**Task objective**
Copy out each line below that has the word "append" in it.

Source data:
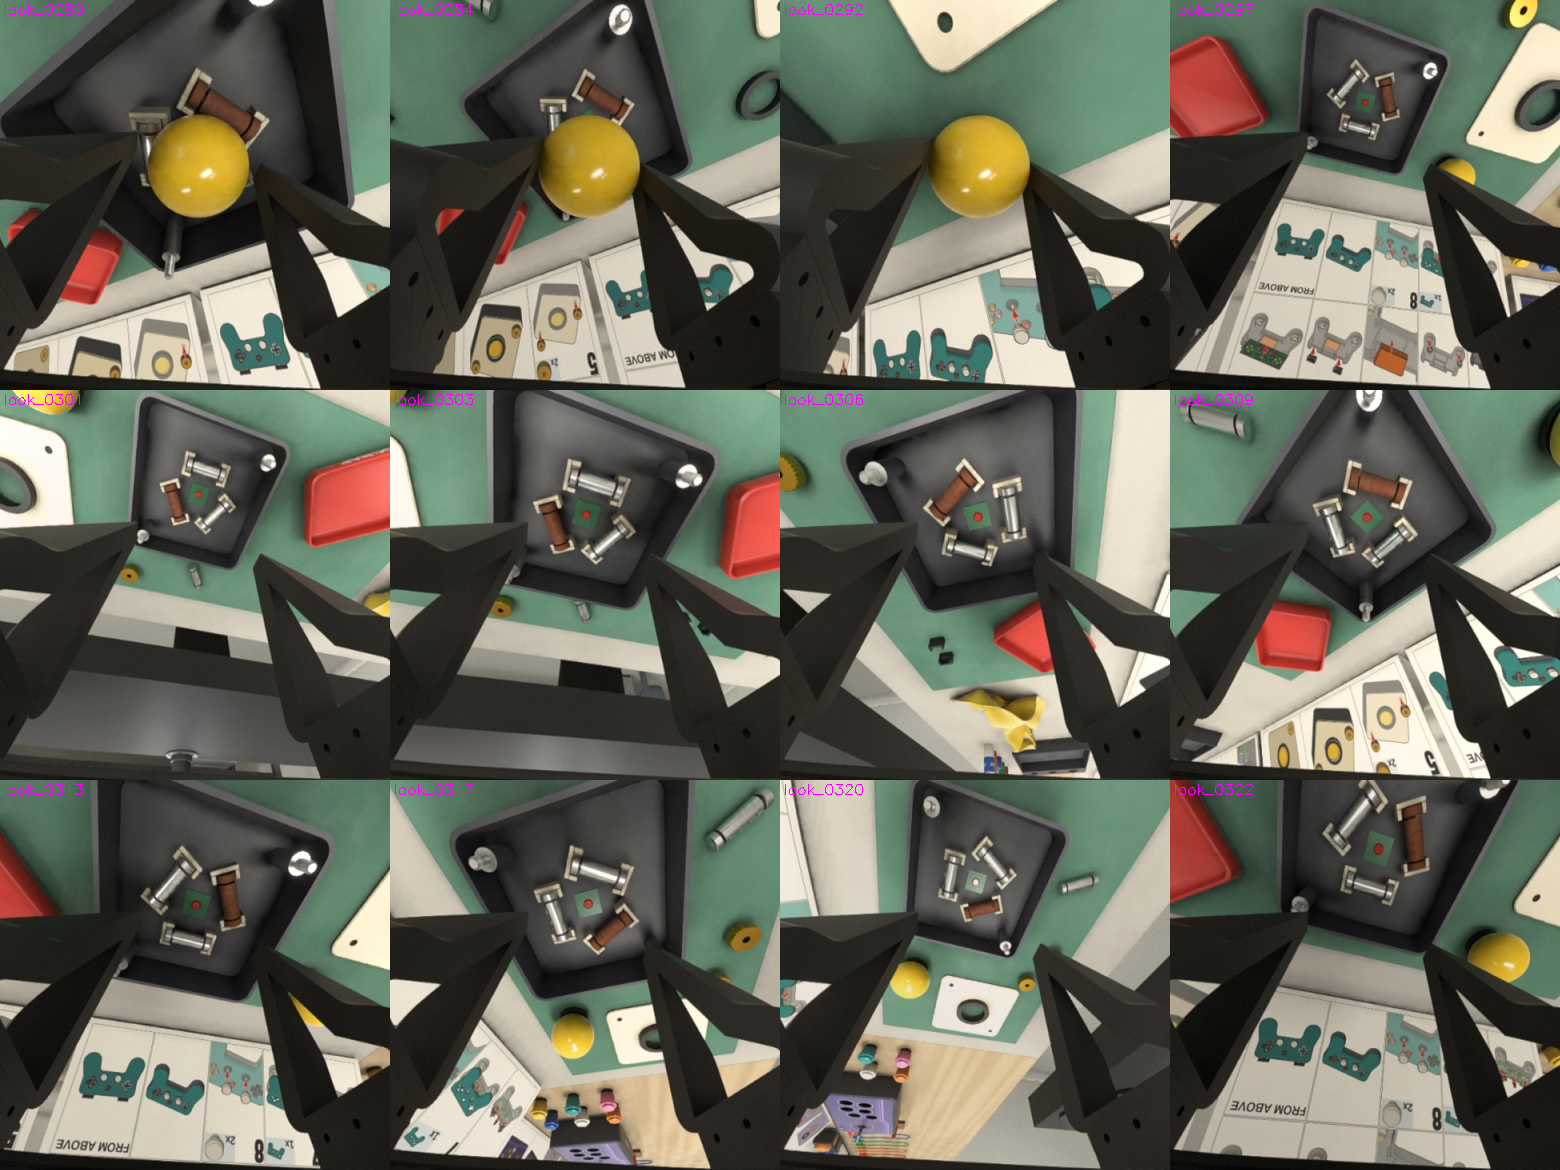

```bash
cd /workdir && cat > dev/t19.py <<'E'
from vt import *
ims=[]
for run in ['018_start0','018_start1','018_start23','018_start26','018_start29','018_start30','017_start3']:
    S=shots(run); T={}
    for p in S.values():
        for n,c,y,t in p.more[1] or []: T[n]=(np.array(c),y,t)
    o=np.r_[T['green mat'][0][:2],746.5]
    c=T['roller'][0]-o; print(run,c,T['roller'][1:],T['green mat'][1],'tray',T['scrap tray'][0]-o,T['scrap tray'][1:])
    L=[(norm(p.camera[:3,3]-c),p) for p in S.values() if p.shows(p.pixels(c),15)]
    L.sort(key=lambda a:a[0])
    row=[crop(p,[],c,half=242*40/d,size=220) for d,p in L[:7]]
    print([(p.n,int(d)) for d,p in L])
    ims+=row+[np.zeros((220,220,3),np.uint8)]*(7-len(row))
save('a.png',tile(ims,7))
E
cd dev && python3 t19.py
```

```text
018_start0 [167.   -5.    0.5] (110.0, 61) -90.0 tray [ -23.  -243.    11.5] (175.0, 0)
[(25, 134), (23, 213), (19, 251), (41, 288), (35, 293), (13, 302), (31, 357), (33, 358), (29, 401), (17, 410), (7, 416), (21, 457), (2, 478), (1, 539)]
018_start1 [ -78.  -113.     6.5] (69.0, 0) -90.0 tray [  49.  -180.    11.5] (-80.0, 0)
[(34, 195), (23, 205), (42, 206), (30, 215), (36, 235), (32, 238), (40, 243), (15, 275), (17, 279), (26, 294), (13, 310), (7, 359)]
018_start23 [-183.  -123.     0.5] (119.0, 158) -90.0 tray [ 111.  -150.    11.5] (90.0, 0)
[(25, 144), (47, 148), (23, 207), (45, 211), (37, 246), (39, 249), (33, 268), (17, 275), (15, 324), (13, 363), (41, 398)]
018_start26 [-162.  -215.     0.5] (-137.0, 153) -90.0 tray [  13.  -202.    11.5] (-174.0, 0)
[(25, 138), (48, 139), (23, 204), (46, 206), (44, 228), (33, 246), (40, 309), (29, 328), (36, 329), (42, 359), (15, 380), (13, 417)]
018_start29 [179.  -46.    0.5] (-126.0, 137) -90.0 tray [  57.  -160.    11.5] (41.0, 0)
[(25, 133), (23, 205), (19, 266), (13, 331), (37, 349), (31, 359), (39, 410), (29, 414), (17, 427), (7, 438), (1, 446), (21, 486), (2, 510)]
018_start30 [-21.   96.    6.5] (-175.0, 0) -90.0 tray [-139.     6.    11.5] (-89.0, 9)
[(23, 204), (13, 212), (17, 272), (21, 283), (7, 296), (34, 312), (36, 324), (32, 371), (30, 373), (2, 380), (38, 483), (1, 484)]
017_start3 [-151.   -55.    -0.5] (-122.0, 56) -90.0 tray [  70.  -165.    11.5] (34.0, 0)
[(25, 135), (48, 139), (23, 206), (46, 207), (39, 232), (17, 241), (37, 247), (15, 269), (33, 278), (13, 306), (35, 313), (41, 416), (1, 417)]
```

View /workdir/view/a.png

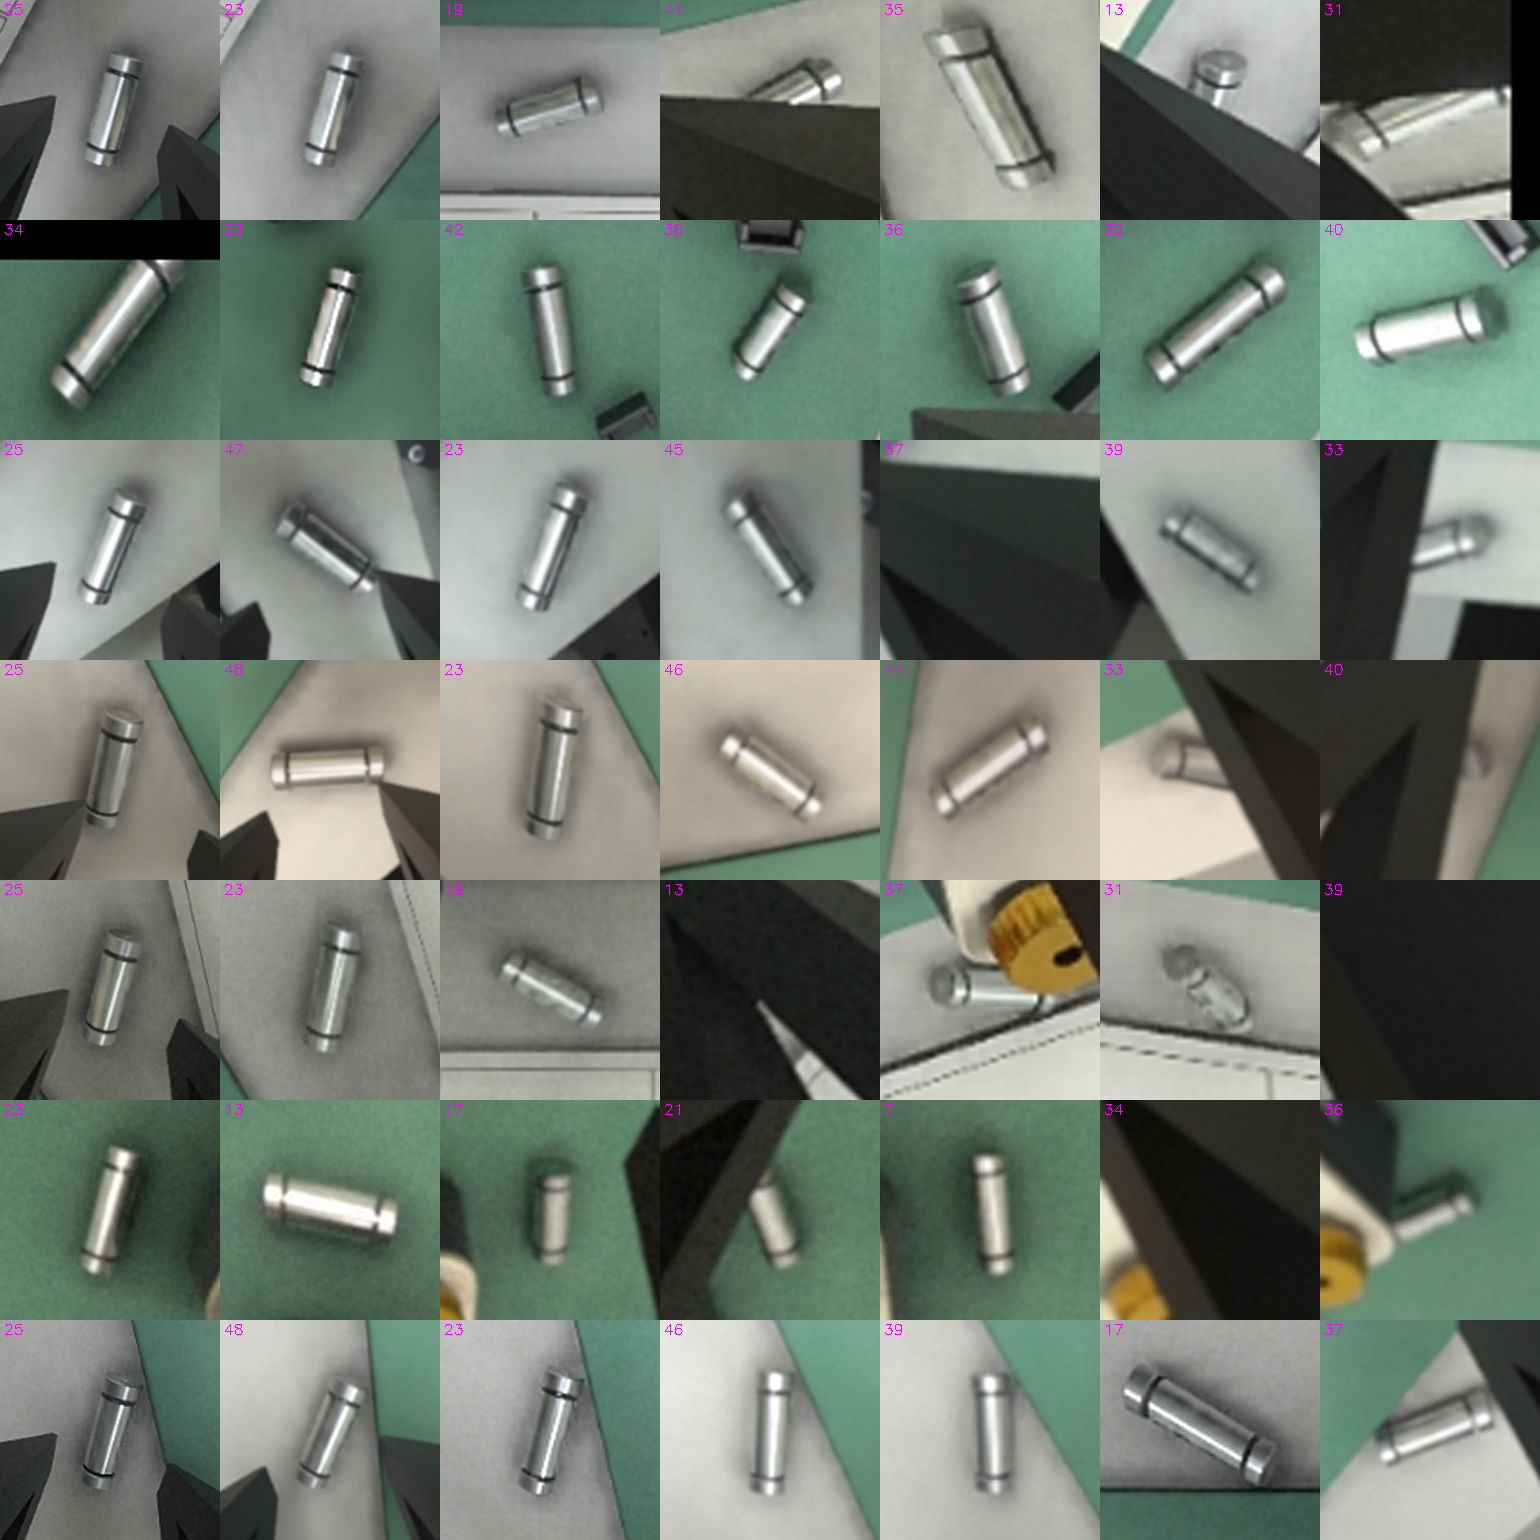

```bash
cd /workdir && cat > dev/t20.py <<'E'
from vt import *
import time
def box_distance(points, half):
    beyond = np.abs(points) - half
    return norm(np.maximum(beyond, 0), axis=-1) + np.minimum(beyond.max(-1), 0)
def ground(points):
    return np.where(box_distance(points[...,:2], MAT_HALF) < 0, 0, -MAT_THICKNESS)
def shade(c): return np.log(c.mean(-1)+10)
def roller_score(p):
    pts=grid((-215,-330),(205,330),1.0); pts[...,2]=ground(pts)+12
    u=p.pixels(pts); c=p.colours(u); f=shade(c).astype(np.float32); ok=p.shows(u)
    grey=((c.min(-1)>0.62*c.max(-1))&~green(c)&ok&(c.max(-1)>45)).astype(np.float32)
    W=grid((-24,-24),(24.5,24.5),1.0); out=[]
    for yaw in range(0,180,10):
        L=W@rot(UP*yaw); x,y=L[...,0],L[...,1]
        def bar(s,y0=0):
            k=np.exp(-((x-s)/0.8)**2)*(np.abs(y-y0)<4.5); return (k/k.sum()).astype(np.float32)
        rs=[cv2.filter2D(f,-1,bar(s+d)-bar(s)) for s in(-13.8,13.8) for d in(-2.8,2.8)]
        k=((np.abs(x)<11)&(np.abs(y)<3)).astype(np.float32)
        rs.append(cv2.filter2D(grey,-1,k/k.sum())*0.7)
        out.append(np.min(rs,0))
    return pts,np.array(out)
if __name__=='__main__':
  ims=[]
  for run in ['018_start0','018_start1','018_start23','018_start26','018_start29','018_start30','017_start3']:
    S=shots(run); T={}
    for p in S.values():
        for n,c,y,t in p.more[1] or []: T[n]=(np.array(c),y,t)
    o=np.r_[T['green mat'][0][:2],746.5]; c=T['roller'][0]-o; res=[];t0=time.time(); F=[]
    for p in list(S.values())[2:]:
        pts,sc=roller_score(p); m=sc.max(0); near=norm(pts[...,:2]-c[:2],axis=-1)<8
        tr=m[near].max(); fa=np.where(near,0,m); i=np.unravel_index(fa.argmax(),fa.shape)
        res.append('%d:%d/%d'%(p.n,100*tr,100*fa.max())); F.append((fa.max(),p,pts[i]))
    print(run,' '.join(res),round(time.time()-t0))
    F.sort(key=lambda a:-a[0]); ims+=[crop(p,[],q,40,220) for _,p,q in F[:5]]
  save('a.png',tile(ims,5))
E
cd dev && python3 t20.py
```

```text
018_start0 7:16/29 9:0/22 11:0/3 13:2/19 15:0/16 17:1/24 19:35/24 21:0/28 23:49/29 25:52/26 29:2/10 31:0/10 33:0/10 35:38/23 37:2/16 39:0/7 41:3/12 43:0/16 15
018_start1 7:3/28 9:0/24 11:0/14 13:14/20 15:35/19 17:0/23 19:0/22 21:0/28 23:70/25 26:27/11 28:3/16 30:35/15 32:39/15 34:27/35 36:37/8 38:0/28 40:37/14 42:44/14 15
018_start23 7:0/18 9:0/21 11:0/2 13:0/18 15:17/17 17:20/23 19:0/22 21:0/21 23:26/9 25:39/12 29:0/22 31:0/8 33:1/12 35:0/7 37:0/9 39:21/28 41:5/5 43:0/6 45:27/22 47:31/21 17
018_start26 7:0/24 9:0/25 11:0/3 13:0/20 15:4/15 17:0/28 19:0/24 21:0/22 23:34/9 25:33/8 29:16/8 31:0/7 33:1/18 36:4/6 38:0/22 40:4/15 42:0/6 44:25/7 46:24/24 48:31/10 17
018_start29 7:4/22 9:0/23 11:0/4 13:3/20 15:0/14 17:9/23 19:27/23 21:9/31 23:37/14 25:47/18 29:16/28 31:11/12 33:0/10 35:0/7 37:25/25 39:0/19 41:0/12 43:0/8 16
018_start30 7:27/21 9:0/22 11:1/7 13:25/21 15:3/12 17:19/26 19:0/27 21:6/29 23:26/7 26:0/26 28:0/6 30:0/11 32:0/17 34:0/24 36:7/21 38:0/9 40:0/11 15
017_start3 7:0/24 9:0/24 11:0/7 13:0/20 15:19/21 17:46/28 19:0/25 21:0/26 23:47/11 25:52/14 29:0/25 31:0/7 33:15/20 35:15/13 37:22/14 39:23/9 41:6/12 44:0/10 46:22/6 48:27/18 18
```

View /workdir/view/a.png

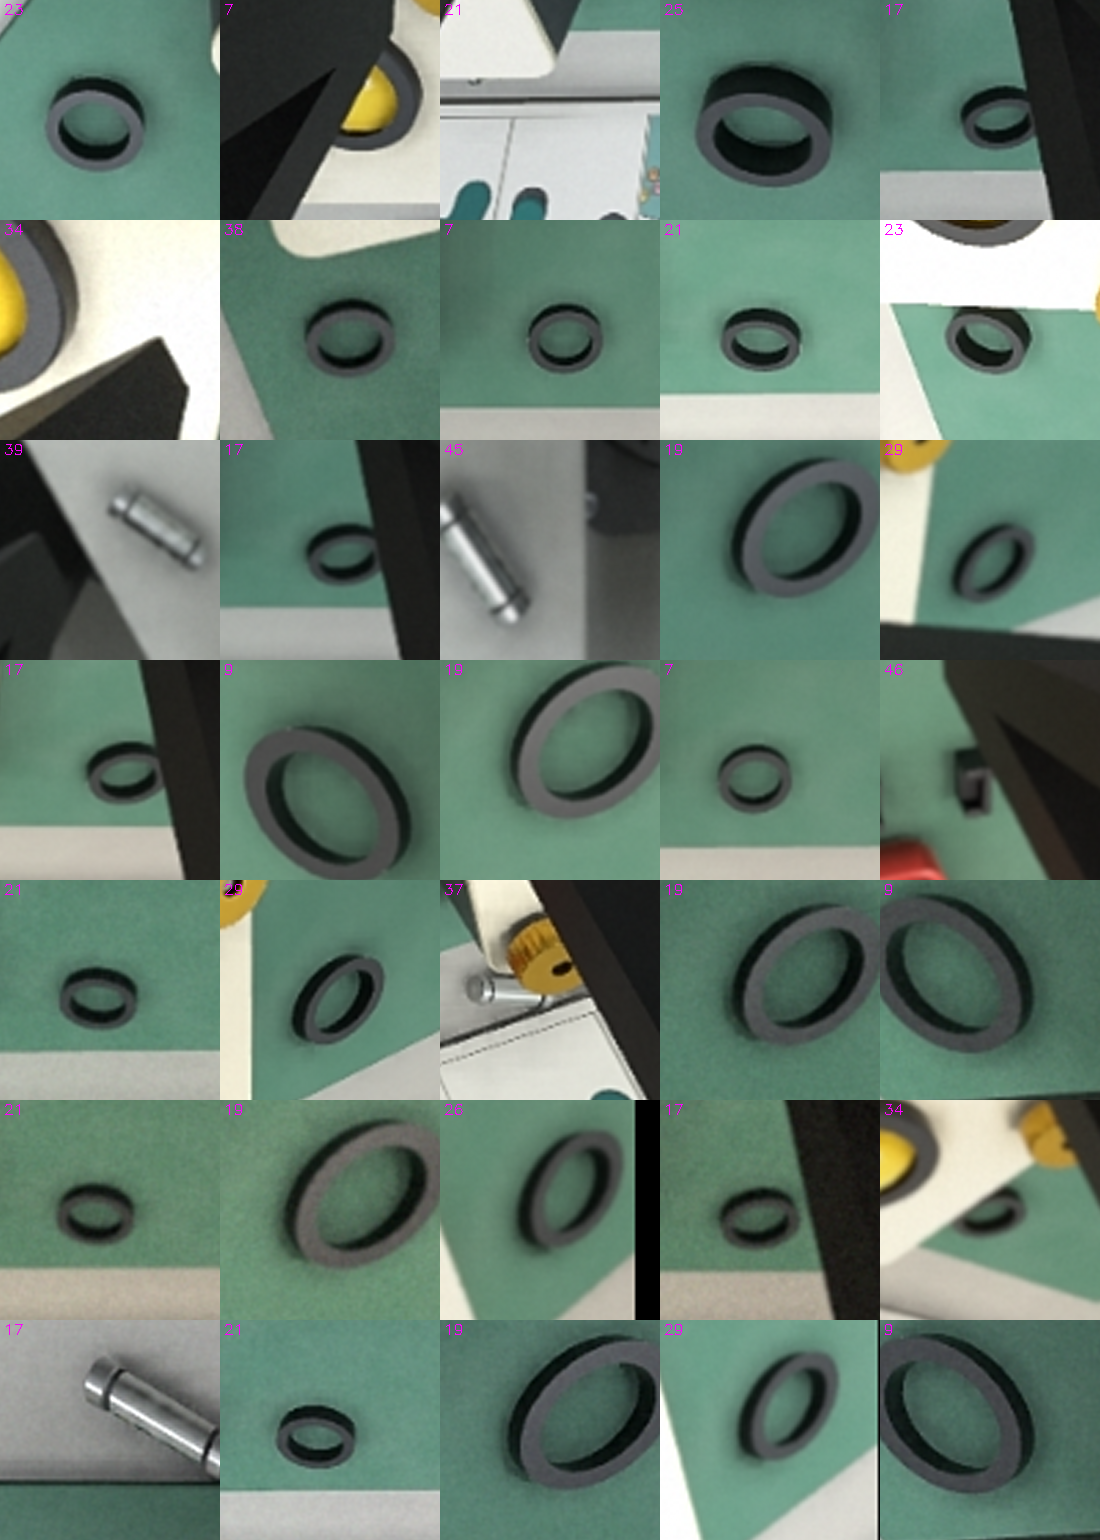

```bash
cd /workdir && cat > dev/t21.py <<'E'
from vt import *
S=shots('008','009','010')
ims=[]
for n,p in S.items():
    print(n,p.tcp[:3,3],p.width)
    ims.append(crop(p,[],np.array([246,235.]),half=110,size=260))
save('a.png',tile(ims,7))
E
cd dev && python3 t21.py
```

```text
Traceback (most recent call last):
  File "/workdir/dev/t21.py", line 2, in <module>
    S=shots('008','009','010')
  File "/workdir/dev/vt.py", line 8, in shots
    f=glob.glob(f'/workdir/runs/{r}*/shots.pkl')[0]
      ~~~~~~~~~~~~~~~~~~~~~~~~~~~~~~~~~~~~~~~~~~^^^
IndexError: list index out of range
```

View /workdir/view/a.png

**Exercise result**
        rs.append(cv2.filter2D(grey,-1,k/k.sum())*0.7)
        out.append(np.min(rs,0))
        res.append('%d:%d/%d'%(p.n,100*tr,100*fa.max())); F.append((fa.max(),p,pts[i]))
    ims.append(crop(p,[],np.array([246,235.]),half=110,size=260))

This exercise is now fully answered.